7. The image weak edge detection method according to any one of claims 1 to 6, characterized in that: The weak edge weight parameter corresponding to each pixel is calculated by the following formula: edge_gain(x,y)=dir_gain(x,y)*G gra _gain(x,y) / f; Wherein, edge_gain(x,y) is the weak edge weight parameter corresponding to the pixel (x,y) in the image to be detected, dir_gain(x,y) is the directional consistency weight parameter corresponding to the pixel (x,y), G gra _gain(x,y) is the gradient weight parameter corresponding to the pixel (x,y), and f is the maximum brightness value of the image to be detected.
8. An image weak edge detection device, characterized in that: The device comprises: A determination module, used to determine the target direction gradient parameter corresponding to each pixel in the image to be detected according to the acquired brightness channel parameter of the image to be detected and a preset gradient operator; the target direction gradient parameter includes a horizontal direction gradient parameter and a vertical direction gradient parameter; A first calculation module, used to calculate a target weight parameter corresponding to each pixel according to a target direction gradient parameter corresponding to each pixel; the target weight parameter includes a direction consistency weight parameter and a gradient weight parameter; A second calculation module, used for calculating a weak edge weight parameter corresponding to each pixel according to a target weight parameter corresponding to each pixel; The determination module is also used to determine, from all the pixels, a target pixel whose weak edge weight parameter is greater than or equal to a preset weight threshold according to the weak edge weight parameters corresponding to all the pixels, and determine the weak edge of the image to be detected according to the target pixel.

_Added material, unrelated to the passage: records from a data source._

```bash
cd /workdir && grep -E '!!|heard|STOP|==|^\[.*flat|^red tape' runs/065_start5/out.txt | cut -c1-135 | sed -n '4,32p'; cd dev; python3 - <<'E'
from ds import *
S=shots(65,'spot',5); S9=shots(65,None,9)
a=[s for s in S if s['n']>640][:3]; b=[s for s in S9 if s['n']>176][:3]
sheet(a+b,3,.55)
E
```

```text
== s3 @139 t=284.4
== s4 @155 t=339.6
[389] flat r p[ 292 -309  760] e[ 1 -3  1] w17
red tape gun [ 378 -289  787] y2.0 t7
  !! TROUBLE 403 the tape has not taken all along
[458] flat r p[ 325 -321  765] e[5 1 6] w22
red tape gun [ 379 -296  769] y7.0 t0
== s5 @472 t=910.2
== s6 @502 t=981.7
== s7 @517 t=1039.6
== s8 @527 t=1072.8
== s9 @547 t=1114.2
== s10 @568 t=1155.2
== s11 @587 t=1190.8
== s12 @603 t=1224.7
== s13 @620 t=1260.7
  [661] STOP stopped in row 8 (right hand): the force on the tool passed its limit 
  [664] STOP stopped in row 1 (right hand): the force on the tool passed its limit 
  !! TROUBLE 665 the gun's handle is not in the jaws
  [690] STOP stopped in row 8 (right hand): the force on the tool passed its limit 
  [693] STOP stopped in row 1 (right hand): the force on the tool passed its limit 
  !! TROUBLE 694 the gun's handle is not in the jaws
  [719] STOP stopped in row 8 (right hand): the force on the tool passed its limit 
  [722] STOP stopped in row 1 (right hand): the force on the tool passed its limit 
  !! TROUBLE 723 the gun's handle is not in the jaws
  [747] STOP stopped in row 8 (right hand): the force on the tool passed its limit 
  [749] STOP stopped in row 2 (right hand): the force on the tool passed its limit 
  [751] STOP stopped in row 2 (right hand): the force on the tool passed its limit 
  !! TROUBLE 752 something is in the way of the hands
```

9. An image weak edge detection device, characterized in that: The device comprises: A memory storing executable program code; a processor coupled to the memory; The processor calls the executable program code stored in the memory to execute the image weak edge detection method according to any one of claims 1 to 7.
10. A computer storage medium, characterized in that: The computer storage medium stores computer instructions, and when the computer instructions are called, they are used to execute the image weak edge detection method according to any one of claims 1 to 7.